Toshiba is promoting the development of lithium-ion battery monitoring ICs equipped with functional safety systems for detection of disconnection and other electrical faults. Our battery monitoring ICs are compliant with Automotive Safety Integrity Level D (ASIL D) specified in the ISO (International Organization for Standardization) 26262 standard.

TMPV7500 Image Recognition Processor Family for Advanced Driver Assistance Systems
OKADA Ryuzo / BANNO Moriyasu
Rapid progress has been made in the field of driver assistance systems for safe driving in recent years. Preventive safety systems such as autonomous emergency braking systems to prevent traffic accidents have already been commercialized, and the range of application of such systems is being expanded to autonomous driving technologies. In order to realize an advanced driver assistance system, it is necessary to detect the situation surrounding the vehicle and the driver's condition using various types of sensors.
Toshiba has developed and released the TMPV7500 family of image recognition processor large-scale integrations (LSIs), which can analyze video images from onboard cameras. These processor LSIs incorporate various types of image processing accelerators for image recognition, making it possible to execute sophisticated image recognition algorithms while maintaining low power consumption.

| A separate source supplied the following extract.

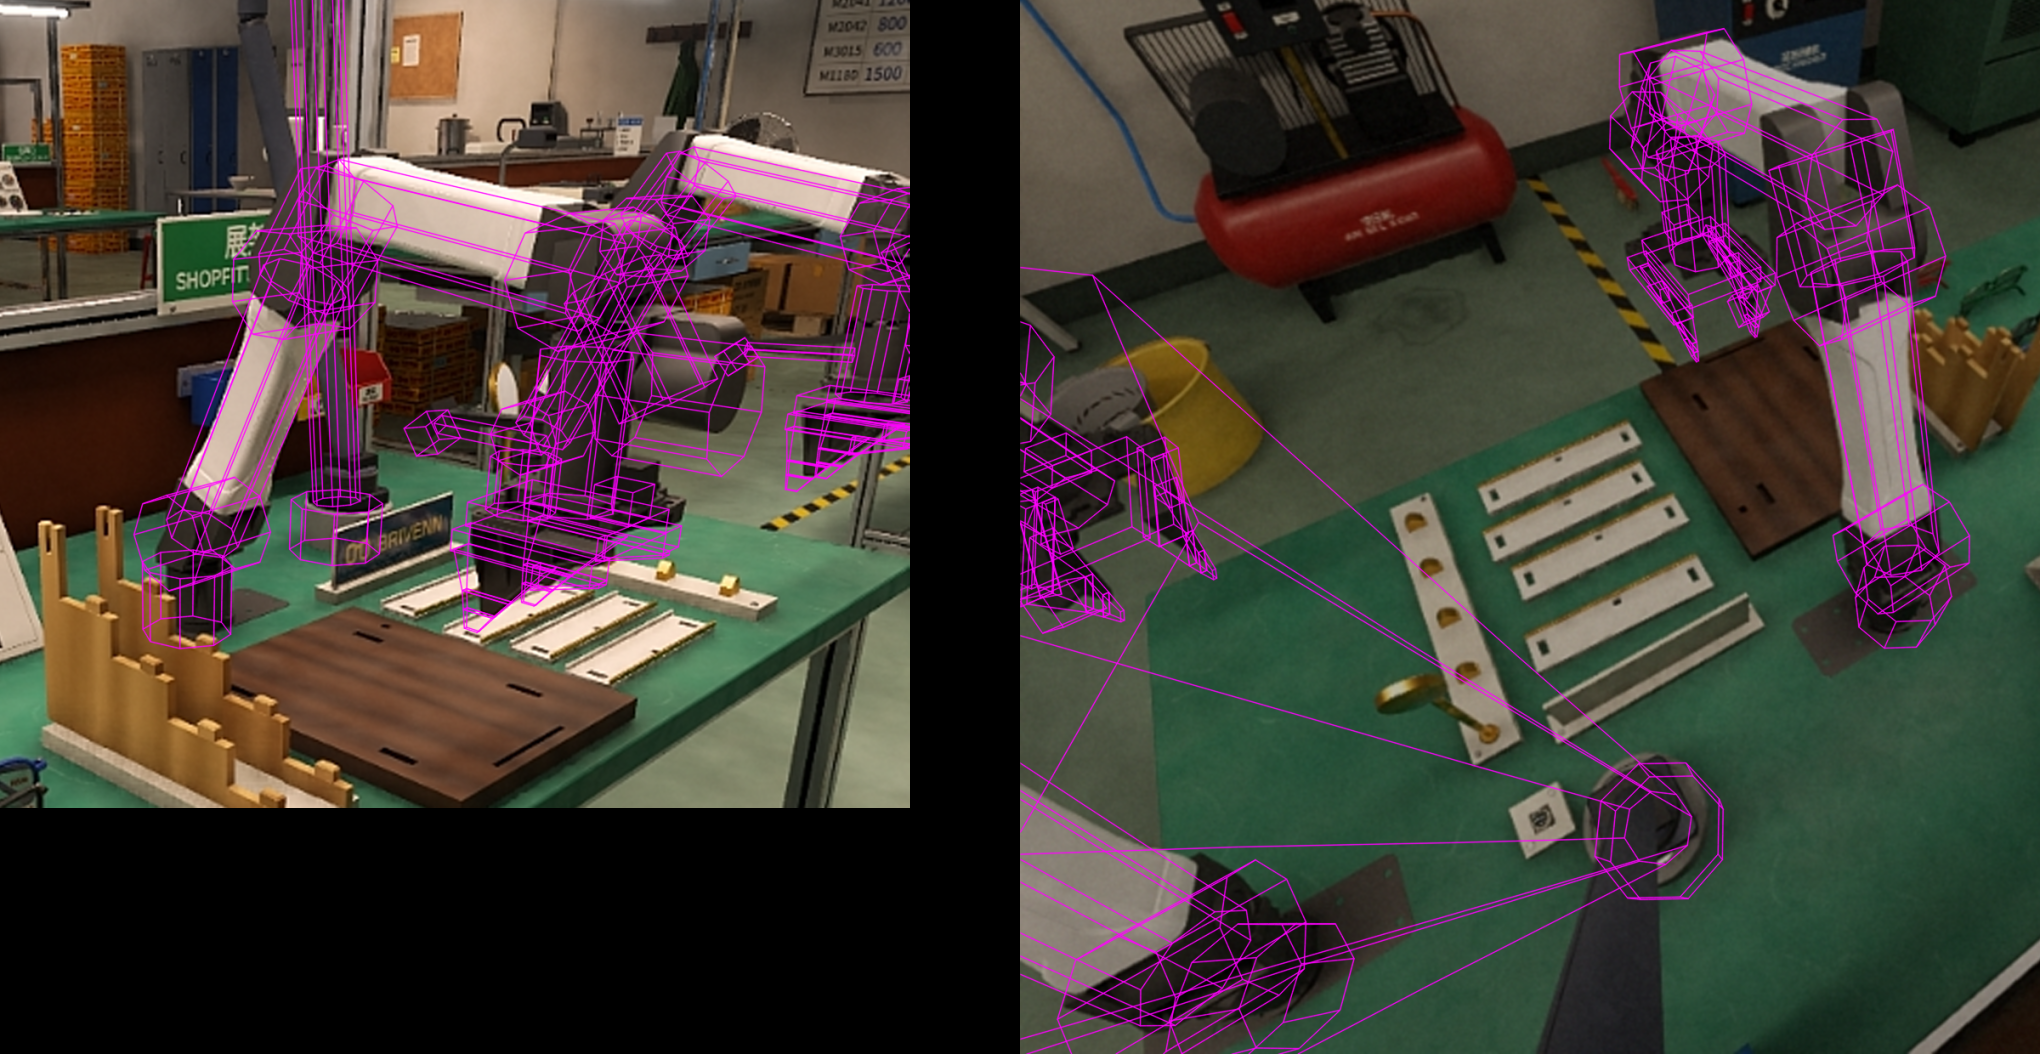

Functional Safety in Automotive Microcontrollers and Fault Injection Test System for Compliance with High Functional Safety Requirements
OMIZO Takashi / UNESAKI Tsutomu / TAKANO Hiroyuki
With the recent expansion of safety-critical control systems utilizing electrical and electronic functions in areas affecting human life, such as automobiles, functional safety standards including the IEC (International Electrotechnical Commission) 61508 and ISO (International Organization for Standardization) 26262 standards have been specified.
Toshiba has developed an automotive microcontroller complying with these functional safety standards, and offers users the TM-SIL^TM functional safety support package consisting of device support, software support, and system support subpackages. To meet users' requirements for reduction of the costs incurred in the implementation of the increasing number of functional safety verification and validation tests, we have also developed a field-programmable gate array (FPGA)-based full in-circuit emulator (ICE) type fault injection test system as a core of the system support subpackage of the TM-SIL^TM package.

Bluetooth^(†) and Wireless LAN Combo Chips for Automotive Applications
KOTO Tsuyoshi / HORISAKI Koji / FUJIMOTO Ryuichi
Bluetooth^(†) has traditionally been the mainstream technology for onboard automotive wireless communication systems to realize hands-free mobile phone operation. Recently, however, the demand for onboard wireless LAN systems has increased to provide high-speed data communication capability and access to cloud services via smartphone.
Toshiba has developed automotive-grade combo chips for Bluetooth^(†) and wireless LAN employing proprietary technologies such as digital predistortion (DPD) and transmitter calibration as well as low-noise amplifier capability in the 5 GHz band, to meet the demand for various onboard communication requirements.

NAND Flash Memory for Car Infotainment Systems
UESUGI Koki / OHNO Eiji / TABE Koichi / MORI Wakaki
In recent years, conventional car navigation systems that provide mainly map information have evolved into car infotainment systems. These highly functional systems, which provide both information and entertainment, have become the mainstream in the market.
Toshiba has been developing and supplying the market with various NAND flash memory products such as the embedded multimedia card (e•MMC^(†)), secure digital (SD) memory cards, and solid-state drives (SSDs) for car infotainment systems. Though the optimal utilization of these NAND flash memory products according to the application, system developers can construct high-performance and high-functionality car infotainment systems.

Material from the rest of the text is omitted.